Want to give back to society together with Fido? We’ve got you covered with these four easy steps on how to become a therapy dog volunteer.
Four simple steps to becoming a therapy dog in Singapore.
studies have shown that therapy dogs provide both physical and mental health benefits to their beneficiaries. These animals have been known to stimulate endorphin production, lower blood pressure, reduce pain and promote relaxation in humans. Mentally, they help to reduce stress, uplift spirits, encourage communication and socialisation, comfort, and decrease anxiety and loneliness. A German Shepherd or even a Chihuahua can become one as long as it is at least a year old and has the right temperament. If you’d like to know how to go about registering your pooch as a therapy dog in Singapor, here’s a quick guide.
STEP 1: DO YOUR RESEARCH
Before you launch headfirst into signing Fido up as a therapy dog, it’s important to find out what this form of therapy entails. There are two forms of therapy: animal-assisted therapy (AAT) and animalassisted activities (AAA). “Animal-assisted therapy is more structured and involves the use of animals as part of a treatment process. Animal-assisted activities is about creating an enjoyable experience for our beneficiaries, with the goal being to enhance the quality of life,” says Tzu Ying, a representative from SOSD’s Healing Paws Programme.
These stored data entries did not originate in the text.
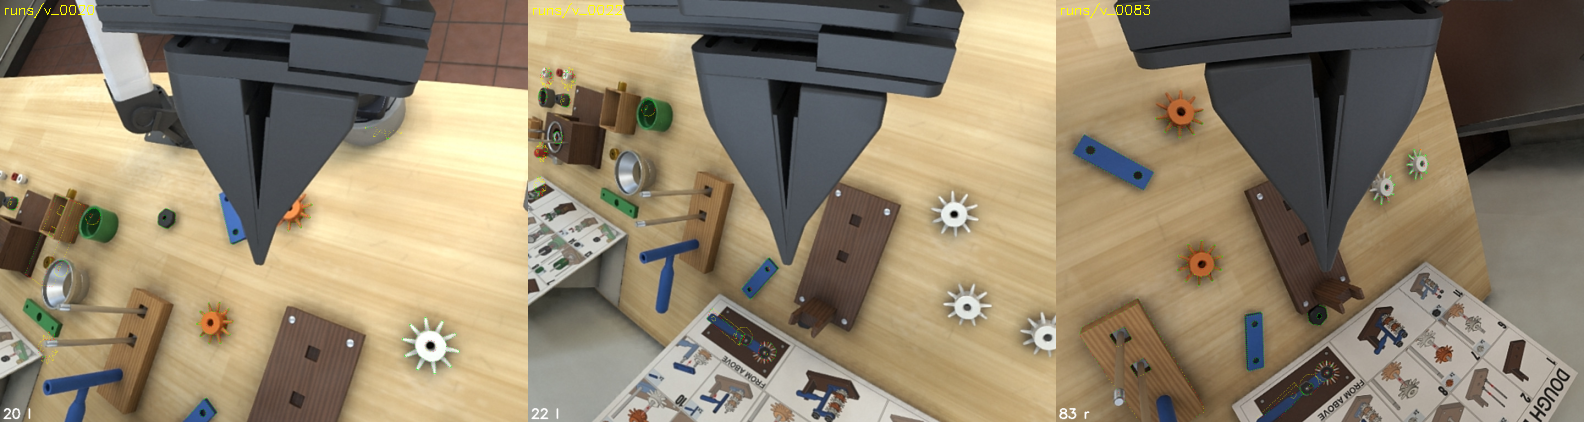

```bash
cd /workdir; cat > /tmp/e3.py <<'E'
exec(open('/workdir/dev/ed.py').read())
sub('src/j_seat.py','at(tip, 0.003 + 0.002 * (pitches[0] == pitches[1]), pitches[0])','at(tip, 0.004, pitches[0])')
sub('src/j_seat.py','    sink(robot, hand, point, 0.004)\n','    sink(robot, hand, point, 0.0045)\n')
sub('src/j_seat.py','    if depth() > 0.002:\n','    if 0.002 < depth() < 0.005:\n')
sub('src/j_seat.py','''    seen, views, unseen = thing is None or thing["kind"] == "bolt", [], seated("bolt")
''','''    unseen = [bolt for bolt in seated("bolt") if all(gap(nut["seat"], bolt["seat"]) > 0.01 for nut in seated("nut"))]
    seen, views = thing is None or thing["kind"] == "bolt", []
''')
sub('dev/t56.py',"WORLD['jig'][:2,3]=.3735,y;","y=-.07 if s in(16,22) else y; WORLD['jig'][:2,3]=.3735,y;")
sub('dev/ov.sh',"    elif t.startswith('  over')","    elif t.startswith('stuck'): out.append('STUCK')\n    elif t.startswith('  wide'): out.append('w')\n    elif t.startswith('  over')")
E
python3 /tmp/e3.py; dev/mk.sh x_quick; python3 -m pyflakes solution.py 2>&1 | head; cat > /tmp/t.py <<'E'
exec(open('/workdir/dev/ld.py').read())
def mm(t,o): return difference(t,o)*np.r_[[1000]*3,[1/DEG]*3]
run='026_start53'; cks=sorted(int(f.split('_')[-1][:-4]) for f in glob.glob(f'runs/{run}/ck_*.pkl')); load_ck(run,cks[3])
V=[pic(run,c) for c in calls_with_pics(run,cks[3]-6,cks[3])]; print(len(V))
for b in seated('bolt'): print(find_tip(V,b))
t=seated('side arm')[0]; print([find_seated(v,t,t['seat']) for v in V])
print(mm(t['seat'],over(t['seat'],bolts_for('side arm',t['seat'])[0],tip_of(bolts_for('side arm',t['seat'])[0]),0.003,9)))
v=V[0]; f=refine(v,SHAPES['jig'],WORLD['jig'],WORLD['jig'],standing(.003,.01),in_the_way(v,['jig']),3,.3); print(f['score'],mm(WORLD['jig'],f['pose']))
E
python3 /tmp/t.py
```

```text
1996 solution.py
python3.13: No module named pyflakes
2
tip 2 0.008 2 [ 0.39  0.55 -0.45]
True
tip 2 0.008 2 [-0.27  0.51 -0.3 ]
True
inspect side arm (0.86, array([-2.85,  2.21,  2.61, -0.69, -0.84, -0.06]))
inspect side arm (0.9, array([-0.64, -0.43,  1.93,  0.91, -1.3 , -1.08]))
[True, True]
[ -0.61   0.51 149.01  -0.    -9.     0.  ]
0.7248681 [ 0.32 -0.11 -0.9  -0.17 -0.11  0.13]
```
There are costs involved with becoming a therapy dog as well. “Application to become a therapy dog with Therapy Dog Singapore (TDS) costs $35, which includes a one-time membership fee, a TDS human t-shirt and dog bandana which is worn during visits, and a car decal,” shares Stephanie Ho, paw-rent of four-and-ahalf-year-old Duke Lee, a Samoyed that volunteers with TDS.
STEP 2: IDENTIFY FIDO’S TEMPERAMENT
As much as you’d like to make your pooch a therapy dog, your pup’s nature is very important. “Therapy dogs need to possess the 3Cs—be confident, calm and companionable,” shares Tzu Ying. A therapy dog needs to be confident as it would be placed in situations with many novel objects, sights and sounds. This ensures that it can handle any unexpected reactions during sessions. Calmness is also essential. When the dog is calm, it’ll be able to express itself in a relaxed manner and obediently take cues from either its handler or the situation. But most importantly, the dog has to be companionable. It should enjoy being around humans and meeting new people all the time. “Sable is extremely friendly and gentle with so much love to share. She’s the gentlest and friendliest dog I have ever met. She brings joy to strangers,” says Jamie Kloor, paw-rent of 10-year-old Sable, a Yellow Labrador that volunteers with Healing Paws.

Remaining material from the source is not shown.